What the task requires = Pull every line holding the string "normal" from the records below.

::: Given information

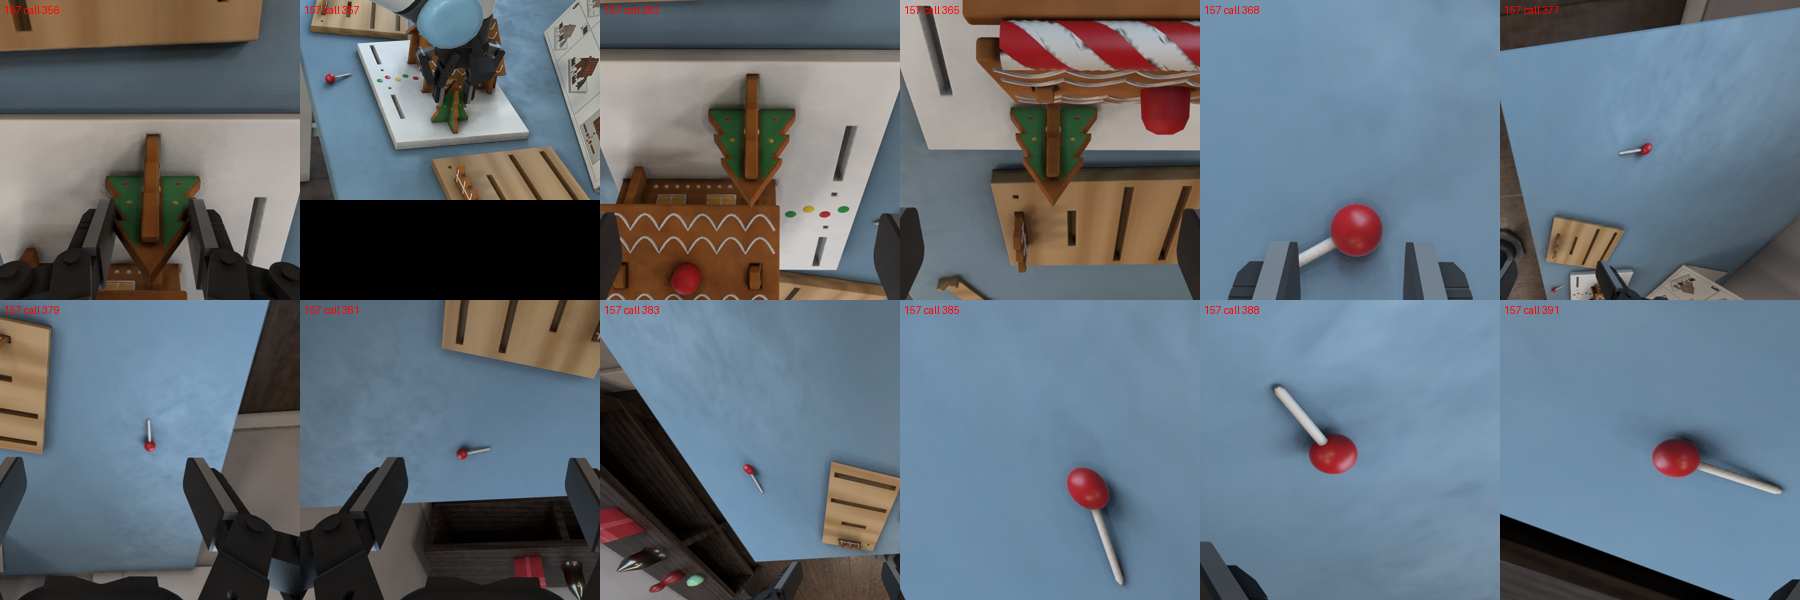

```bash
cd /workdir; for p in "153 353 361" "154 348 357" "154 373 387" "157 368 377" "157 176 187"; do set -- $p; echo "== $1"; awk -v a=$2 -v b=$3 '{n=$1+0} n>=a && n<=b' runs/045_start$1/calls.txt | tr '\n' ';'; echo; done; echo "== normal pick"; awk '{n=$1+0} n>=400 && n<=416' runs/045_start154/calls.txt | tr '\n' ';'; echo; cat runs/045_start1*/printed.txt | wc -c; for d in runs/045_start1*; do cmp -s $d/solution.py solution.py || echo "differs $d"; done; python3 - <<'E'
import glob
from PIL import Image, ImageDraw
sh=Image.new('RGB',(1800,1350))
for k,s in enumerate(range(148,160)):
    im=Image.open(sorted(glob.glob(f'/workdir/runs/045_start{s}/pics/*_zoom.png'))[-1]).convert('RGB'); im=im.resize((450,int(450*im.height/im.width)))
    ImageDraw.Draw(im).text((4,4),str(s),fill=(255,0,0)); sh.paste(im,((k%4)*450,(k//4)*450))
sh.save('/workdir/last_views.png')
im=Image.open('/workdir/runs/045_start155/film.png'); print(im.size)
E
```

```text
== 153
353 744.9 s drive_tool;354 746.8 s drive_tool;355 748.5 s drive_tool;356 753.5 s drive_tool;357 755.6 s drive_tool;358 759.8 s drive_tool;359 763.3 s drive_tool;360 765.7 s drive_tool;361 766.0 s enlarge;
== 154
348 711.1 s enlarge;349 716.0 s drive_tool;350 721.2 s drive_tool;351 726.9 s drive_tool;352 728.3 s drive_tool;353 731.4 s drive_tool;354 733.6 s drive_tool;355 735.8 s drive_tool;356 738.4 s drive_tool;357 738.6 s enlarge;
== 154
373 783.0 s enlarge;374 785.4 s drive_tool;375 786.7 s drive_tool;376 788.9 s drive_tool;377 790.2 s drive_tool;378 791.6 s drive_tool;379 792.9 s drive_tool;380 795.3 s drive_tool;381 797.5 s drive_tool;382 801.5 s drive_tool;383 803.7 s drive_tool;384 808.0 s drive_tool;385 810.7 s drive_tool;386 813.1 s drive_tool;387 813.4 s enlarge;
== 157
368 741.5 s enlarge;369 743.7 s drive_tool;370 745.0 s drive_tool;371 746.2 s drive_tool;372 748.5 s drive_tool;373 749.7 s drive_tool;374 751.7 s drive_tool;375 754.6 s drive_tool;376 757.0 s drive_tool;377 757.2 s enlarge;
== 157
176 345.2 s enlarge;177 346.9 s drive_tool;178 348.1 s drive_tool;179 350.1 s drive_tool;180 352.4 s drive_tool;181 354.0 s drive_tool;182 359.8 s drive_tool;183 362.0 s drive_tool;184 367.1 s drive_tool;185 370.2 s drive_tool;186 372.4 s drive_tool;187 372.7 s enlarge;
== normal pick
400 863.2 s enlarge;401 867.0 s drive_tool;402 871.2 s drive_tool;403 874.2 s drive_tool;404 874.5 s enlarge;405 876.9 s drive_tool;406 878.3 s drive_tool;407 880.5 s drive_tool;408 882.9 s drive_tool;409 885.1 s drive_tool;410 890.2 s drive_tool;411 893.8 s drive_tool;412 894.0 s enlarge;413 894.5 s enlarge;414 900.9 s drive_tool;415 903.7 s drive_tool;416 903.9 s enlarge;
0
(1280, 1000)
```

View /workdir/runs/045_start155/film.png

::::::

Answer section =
cd /workdir; for p in "153 353 361" "154 348 357" "154 373 387" "157 368 377" "157 176 187"; do set -- $p; echo "== $1"; awk -v a=$2 -v b=$3 '{n=$1+0} n>=a && n<=b' runs/045_start$1/calls.txt | tr '\n' ';'; echo; done; echo "== normal pick"; awk '{n=$1+0} n>=400 && n<=416' runs/045_start154/calls.txt | tr '\n' ';'; echo; cat runs/045_start1*/printed.txt | wc -c; for d in runs/045_start1*; do cmp -s $d/solution.py solution.py || echo "differs $d"; done; python3 - <<'E'
== normal pick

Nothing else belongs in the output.